Züblin schafft Sprung in Gewinnzone

Der Turnaround der Immobiliengesellschaft Züblin zeigt Erfolge. Für das erste Semester des im April begonnenen Geschäftsjahres 2016/17 wird ein Gewinn ausgewiesen.
16.11.2016 07:40
Züblin investiert in Geschäftsliegenschaften in ausgewählten europäischen Wirtschaftsregionen
Züblin investiert in Geschäftsliegenschaften in ausgewählten europäischen Wirtschaftsregionen
Bild: pixabay.com

Dies war letztmalig im Geschäftsjahr 2012/13 der Fall gewesen. Auch ist man bei der Suche nach einem neuen Finanzchef fündig geworden.

Der Mietertrag legte im Berichtszeitraum um 2,2% auf 9,5 Mio CHF zu, wie das Unternehmen am Mittwoch mitteilt. Diese Entwicklung sowie das anhaltend freundliche Marktumfeld hätten zu positiven Bewertungseffekten von 6,3 Mio CHF bzw. 4,9 Mio CHF nach Steuern geführt. Der Verwaltungsaufwand kam bei 2,7 Mio CHF zu liegen und damit rund 11% unter dem Vorjahr. Insbesondere die umgesetzten Restrukturierungsmassnahmen hätten zu einem um 4,7 Mio CHF tieferen Nettofinanzaufwand geführt, welcher mit 2,0 Mio CHF zu Buche schlug.

Das Betriebsergebnis auf Stufe EBITDA verbesserte sich um 11% auf 6,0 Mio CHF und unter dem Strich verbleibt ein Gewinn von 8,7 Mio. Im entsprechenden Vorjahreszeitraum resultierte noch ein Fehlbetrag von knapp 24 Mio CHF.

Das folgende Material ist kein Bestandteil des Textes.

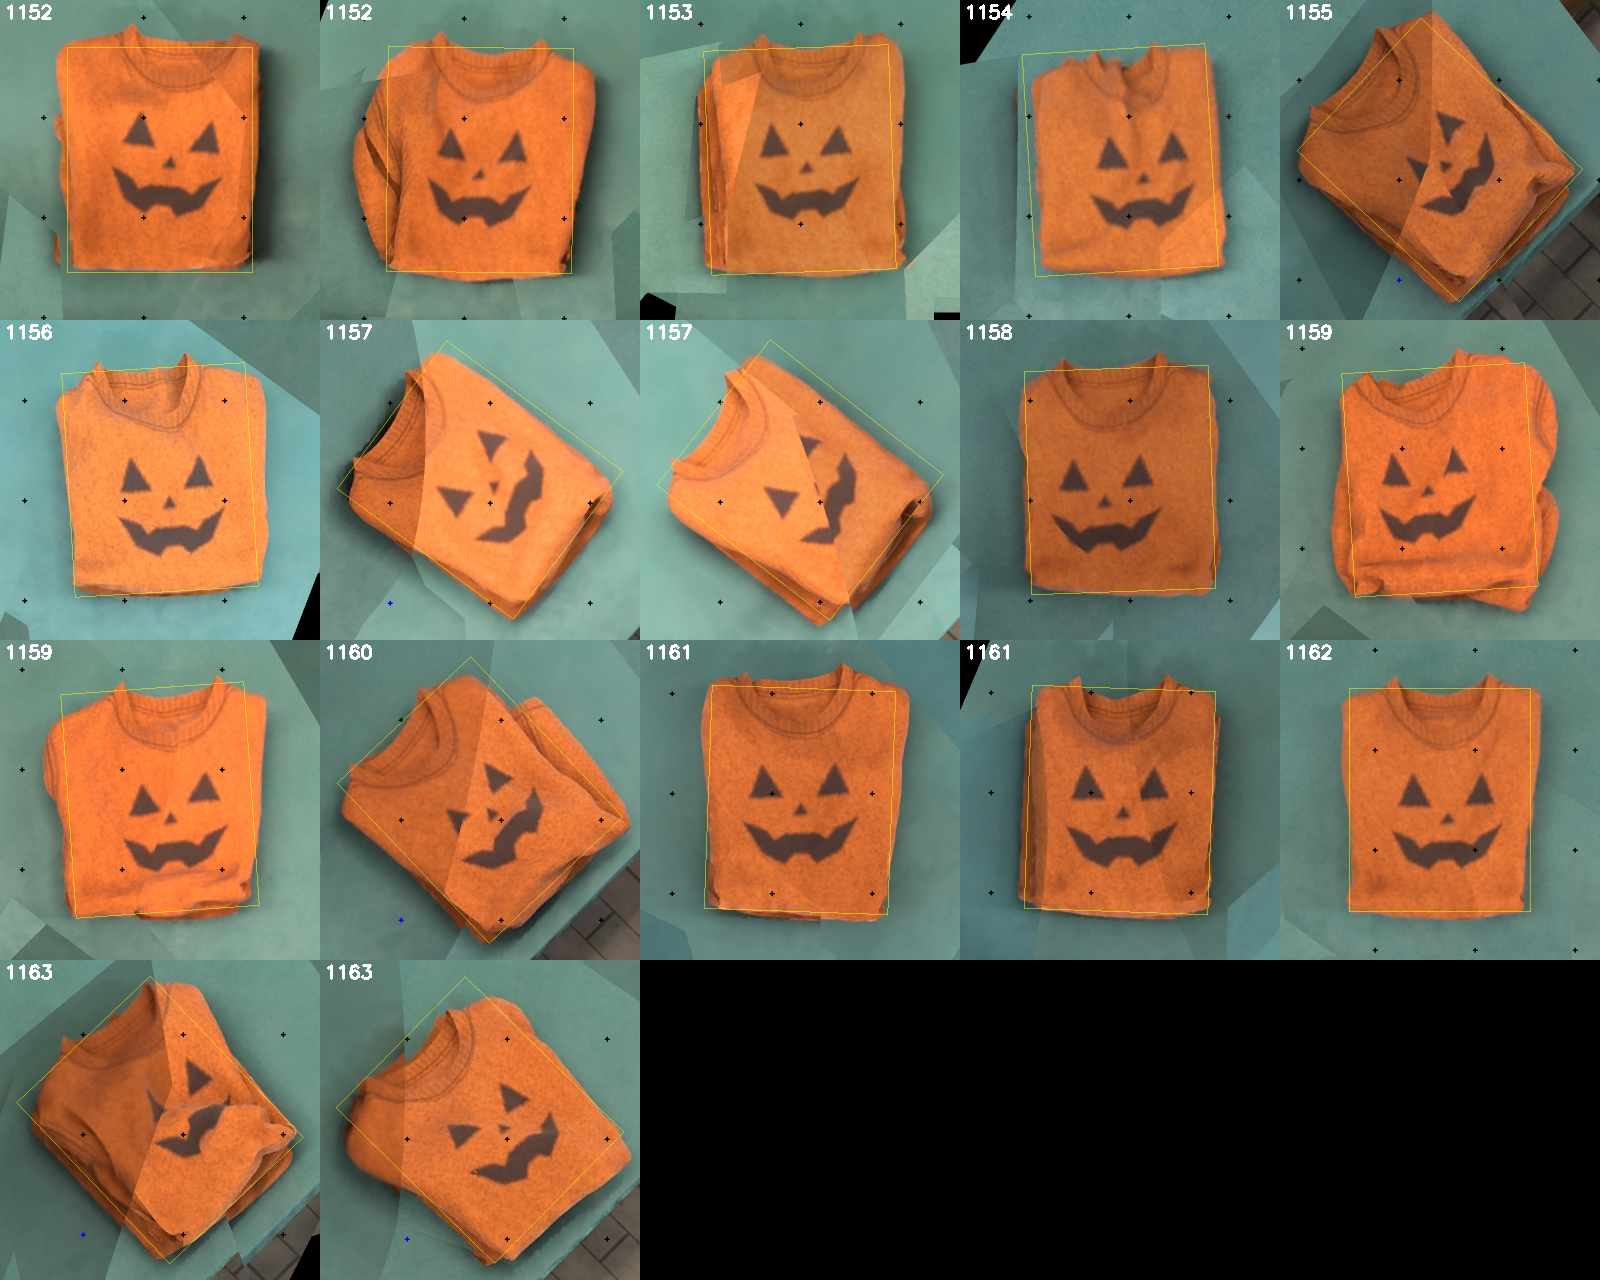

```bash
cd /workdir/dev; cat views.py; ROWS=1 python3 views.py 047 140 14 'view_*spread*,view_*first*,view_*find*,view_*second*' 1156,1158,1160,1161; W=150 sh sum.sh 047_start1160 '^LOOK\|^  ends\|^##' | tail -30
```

Roland Friederich neuer Finanzchef

Per Anfang Dezember übernimmt Roland Friederich die Aufgabe des Finanzchefs (CFO) als Mitglied der Gruppenleitung, wie es weiter heisst. Friederich ist Leiter Rechnungswesen der Gruppe sowie Leiter Finanzen und Controlling der deutschen Tochtergesellschaften. Im September hatte Züblin mitgeteilt, dass der derzeitige Finanzchef Thomas Wapp die Gruppe per Ende März 2017 verlassen werde. Er wechselt als CFO zur Immobiliengesellschaft Allreal.

Im Ausblick auf die weitere Geschäftsentwicklung zeigt man sich wie immer wenig konkret. Der Verwaltungsrat zeigt sich überzeugt, dass Züblin nach den ersten Erfolgen der umgesetzten Restrukturierungsmassnahmen auf dem richtigen Weg für das angestrebte Wachstum sei. Infolge der aktuell hohen Nachfrage nach Büroimmobilien im deutschsprachigen Europa werde die Gruppe ihre Tätigkeit mit der erforderlichen Sorgfalt angehen, um eine nachhaltige und wertgenerierende Entwicklung der Gesellschaft sicherzustellen, heisst es.